A note on “I’m a world citizen” declarations. If you started traveling as an adult, found you like it and as a consequence claim world citizenship, please own it. Vote for the global population’s good. Reconsider flaming injustices, such as borders and shitty passports. In other words, don’t be a poseur: take on the responsibility of being a “World Citizen”.

A second more sobering note on third culture: its disadvantages notwithstanding, third culture arises from mobility, and therefore a modicum of economic privilege. It’s easy to claim World Citizenship when you have money. And if there was a solid lesson for me in the third culture gumbo I grew up in, it’s that money makes up for other social advantages one might bear, such as race.

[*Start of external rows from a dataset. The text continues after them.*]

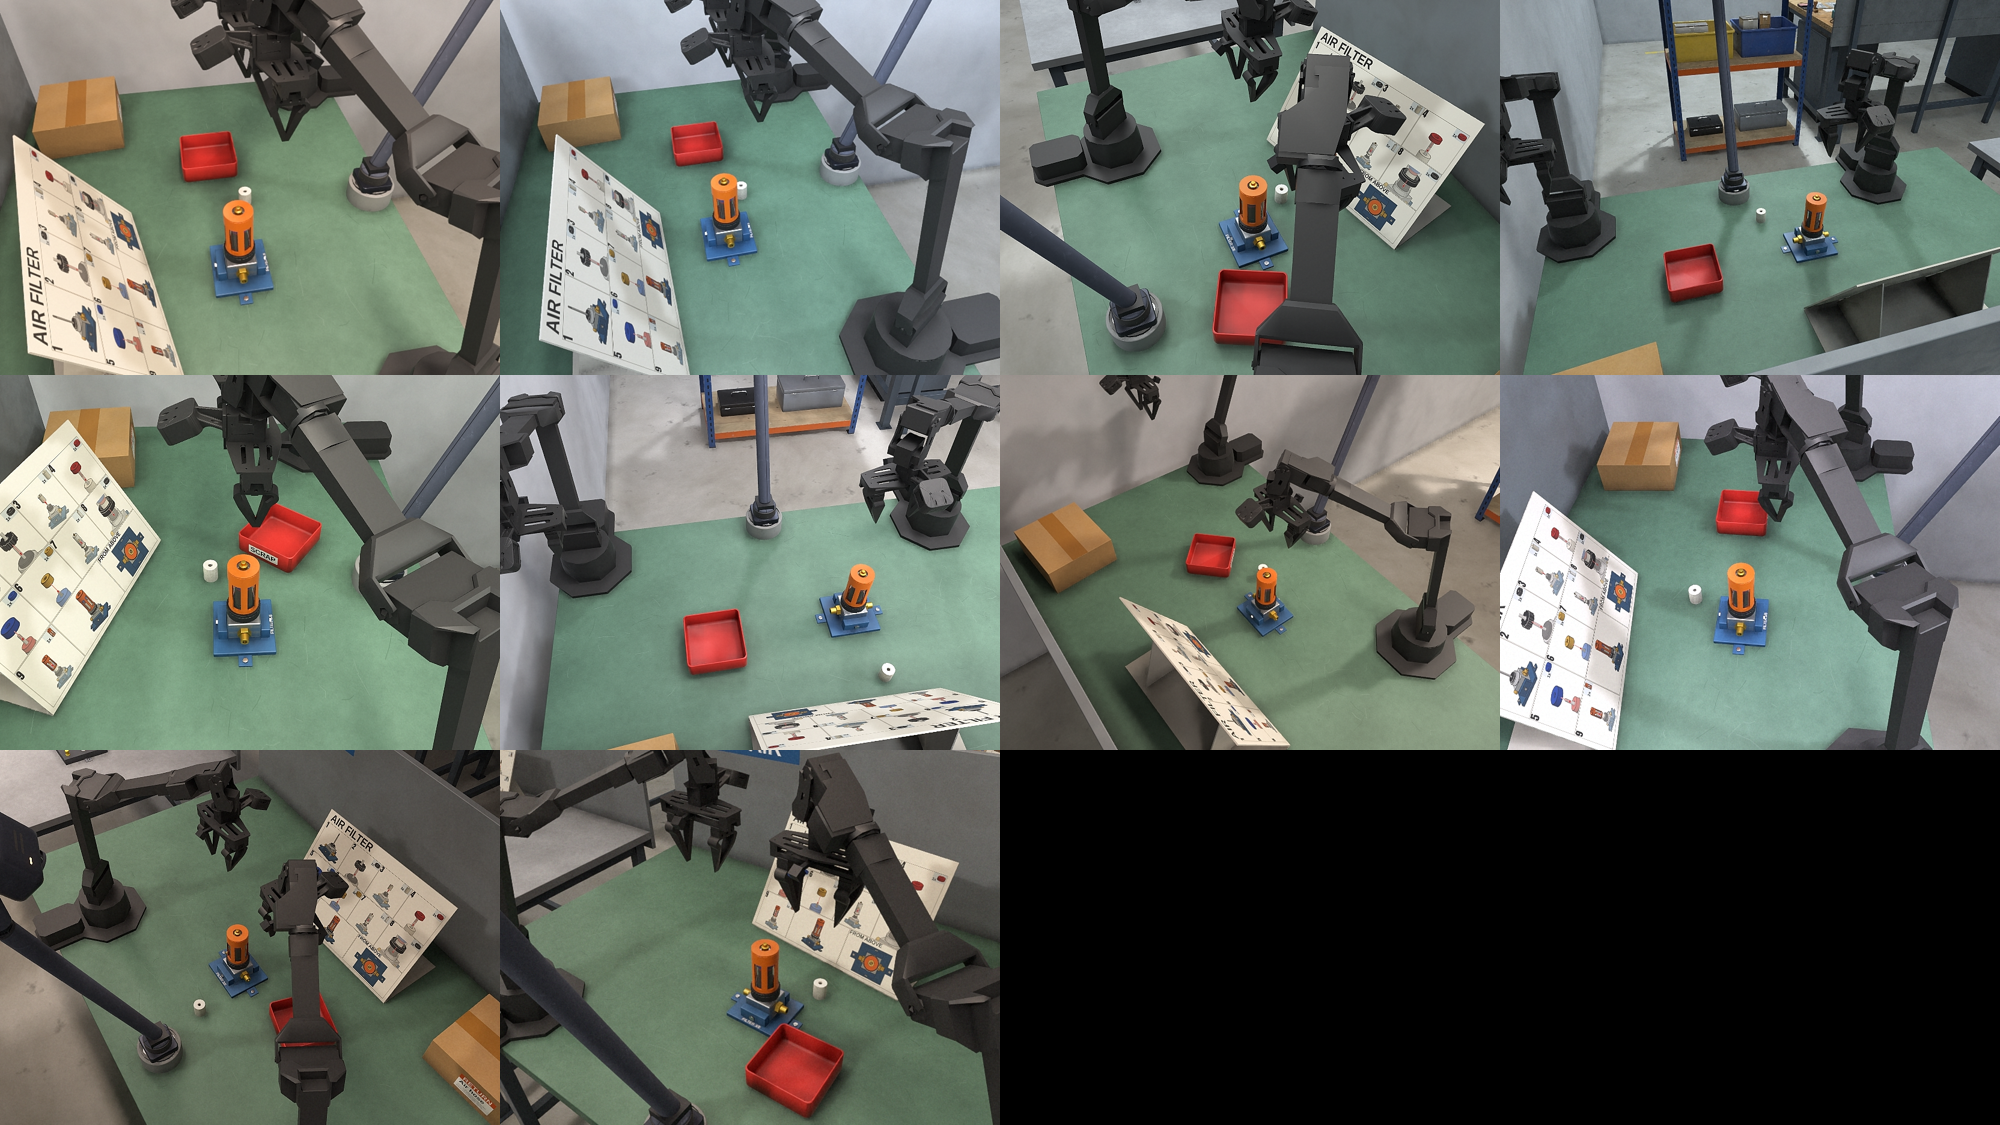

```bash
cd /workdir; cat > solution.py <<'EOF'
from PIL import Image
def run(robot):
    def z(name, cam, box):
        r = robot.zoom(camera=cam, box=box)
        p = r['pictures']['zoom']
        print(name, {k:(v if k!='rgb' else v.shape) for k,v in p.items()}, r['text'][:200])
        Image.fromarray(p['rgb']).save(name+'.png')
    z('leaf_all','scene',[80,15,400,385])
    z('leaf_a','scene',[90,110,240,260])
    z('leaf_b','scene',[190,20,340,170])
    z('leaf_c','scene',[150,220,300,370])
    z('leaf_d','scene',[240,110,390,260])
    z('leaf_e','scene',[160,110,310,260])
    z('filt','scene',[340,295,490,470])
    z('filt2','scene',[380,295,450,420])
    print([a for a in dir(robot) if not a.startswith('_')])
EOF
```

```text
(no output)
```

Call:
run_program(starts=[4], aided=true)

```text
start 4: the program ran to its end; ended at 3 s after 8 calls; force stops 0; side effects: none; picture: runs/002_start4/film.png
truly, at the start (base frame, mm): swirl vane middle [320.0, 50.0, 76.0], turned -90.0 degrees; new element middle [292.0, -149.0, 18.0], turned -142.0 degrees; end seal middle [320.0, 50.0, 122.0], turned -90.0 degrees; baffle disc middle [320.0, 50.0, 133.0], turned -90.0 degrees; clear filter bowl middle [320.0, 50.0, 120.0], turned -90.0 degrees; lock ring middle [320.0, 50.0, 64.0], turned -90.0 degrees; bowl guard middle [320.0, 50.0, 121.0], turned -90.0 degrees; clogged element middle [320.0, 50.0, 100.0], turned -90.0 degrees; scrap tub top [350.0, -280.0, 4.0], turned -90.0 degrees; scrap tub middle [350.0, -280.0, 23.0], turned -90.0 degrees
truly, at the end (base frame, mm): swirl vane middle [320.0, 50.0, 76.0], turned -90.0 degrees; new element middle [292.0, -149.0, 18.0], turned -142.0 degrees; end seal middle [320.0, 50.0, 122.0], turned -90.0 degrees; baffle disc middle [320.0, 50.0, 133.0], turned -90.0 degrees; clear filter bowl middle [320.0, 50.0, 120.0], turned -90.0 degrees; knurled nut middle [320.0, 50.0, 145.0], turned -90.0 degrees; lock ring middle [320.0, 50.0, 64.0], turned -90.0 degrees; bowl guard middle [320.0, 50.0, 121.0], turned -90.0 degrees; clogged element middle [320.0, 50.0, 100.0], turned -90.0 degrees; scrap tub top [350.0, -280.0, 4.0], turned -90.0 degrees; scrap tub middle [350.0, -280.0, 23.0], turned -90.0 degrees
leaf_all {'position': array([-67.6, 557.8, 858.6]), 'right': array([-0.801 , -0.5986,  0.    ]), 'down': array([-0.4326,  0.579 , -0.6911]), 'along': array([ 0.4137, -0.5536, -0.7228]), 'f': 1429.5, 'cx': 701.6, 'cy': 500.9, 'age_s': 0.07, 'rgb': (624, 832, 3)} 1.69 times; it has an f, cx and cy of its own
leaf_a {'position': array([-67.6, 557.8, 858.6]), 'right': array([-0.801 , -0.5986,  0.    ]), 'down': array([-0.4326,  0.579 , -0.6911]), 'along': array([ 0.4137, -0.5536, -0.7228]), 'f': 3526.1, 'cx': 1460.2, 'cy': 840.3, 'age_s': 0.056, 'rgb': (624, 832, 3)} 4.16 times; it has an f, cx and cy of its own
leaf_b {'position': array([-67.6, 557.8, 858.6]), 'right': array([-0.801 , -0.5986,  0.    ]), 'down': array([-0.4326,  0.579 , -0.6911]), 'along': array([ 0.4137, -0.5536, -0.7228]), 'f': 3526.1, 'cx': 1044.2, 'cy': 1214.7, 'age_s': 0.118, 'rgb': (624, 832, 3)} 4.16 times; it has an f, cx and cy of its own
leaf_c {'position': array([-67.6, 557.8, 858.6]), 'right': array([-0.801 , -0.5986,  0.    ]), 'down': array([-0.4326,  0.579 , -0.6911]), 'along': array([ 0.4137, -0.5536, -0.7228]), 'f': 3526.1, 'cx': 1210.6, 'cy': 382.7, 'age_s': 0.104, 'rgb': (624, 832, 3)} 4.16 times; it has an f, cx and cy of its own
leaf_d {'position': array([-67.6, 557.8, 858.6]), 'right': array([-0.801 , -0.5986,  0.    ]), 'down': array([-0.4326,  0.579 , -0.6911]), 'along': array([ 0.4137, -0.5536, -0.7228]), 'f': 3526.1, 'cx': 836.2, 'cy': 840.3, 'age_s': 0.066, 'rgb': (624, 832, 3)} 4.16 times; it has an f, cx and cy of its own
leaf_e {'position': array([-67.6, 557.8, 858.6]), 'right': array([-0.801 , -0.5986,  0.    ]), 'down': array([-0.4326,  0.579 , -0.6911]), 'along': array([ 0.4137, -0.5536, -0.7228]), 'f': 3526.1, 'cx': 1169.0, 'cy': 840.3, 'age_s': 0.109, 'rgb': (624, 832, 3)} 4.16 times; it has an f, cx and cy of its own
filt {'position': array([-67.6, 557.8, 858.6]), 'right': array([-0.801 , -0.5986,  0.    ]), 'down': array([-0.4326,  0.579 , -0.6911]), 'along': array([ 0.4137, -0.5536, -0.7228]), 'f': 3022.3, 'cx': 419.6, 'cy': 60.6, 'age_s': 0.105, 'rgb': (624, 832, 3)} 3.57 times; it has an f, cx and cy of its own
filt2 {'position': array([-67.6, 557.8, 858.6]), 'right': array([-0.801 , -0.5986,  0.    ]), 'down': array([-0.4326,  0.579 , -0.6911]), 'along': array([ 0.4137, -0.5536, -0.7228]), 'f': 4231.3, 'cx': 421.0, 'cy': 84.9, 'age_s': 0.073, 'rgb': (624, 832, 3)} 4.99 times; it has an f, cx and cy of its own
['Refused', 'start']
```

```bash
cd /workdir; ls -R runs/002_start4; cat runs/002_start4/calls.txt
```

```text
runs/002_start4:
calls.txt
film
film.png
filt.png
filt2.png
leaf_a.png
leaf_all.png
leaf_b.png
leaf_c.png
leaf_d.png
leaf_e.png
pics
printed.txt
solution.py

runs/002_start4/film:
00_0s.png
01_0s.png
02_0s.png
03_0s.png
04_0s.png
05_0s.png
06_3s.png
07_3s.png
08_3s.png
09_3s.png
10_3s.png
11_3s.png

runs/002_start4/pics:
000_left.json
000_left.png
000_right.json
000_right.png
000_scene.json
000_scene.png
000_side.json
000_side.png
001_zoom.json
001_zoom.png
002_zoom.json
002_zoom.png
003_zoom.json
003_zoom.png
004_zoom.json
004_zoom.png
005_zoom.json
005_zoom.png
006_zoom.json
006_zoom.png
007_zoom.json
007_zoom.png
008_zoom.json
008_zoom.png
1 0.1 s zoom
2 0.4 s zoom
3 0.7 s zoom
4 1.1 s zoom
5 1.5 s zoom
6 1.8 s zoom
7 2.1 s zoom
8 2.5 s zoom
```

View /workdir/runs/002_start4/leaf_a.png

Claiming third culture status is often met with envy. It’s true, it’s wonderful, liberating even, to have a chakchouka*-like quality to your identity, but it’s not something earned. While I appreciate (mostly) being third culture,  I’m not proud. The coolest thing about being third culture is simply the undeniable understanding that ethnic, national and cultural identities are unnecessary and mostly ridiculous. And there, yes, there I afford myself the tiniest smidgen of knowledge smugness over the majority.

 

My homes, love them all

 

*Chakchouka (شكشوكة‎,) is Tunisian, with its etymology rooted in Berber. It is not Middle-Eastern (Tunisia being in Africa). If you find it in the Middle-East, it was imported from Tunisia. Why do I insist on this specification? Because Tunisia is a small, struggling, low-key country. It had its heyday but it is certainly an underdog on the world-stage. So please don’t take its successes away from it and do assign credit where it’s due. Let Tunisia keep Chakchouka!!!